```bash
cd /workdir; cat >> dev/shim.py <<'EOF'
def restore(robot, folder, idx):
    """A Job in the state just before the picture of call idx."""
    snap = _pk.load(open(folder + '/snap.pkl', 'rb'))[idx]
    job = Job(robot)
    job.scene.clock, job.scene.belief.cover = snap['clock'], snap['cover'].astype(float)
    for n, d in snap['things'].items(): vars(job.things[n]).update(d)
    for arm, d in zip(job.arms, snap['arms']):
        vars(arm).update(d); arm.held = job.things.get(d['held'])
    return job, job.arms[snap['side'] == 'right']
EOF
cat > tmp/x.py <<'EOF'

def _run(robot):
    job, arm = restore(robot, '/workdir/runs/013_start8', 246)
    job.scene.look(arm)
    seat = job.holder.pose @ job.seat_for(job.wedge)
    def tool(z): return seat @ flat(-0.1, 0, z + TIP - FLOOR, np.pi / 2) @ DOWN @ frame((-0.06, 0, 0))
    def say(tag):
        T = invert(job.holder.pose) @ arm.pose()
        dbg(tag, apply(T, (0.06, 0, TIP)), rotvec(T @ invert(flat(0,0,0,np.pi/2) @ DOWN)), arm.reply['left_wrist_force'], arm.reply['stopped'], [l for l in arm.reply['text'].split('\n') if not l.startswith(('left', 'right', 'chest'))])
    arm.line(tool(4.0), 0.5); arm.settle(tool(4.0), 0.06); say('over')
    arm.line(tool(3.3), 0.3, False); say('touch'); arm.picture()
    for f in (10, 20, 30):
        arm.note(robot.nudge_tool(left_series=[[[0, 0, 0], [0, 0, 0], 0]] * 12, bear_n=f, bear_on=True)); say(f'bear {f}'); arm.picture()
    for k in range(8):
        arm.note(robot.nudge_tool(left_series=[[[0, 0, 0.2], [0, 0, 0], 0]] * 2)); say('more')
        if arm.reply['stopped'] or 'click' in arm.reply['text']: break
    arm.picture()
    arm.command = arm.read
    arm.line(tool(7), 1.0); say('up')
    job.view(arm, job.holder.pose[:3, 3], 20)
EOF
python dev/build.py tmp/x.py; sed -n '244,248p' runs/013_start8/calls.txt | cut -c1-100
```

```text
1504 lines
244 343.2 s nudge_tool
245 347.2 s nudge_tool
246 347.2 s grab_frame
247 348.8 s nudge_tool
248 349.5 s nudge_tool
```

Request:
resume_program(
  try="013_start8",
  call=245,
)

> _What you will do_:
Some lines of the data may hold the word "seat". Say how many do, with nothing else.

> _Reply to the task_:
2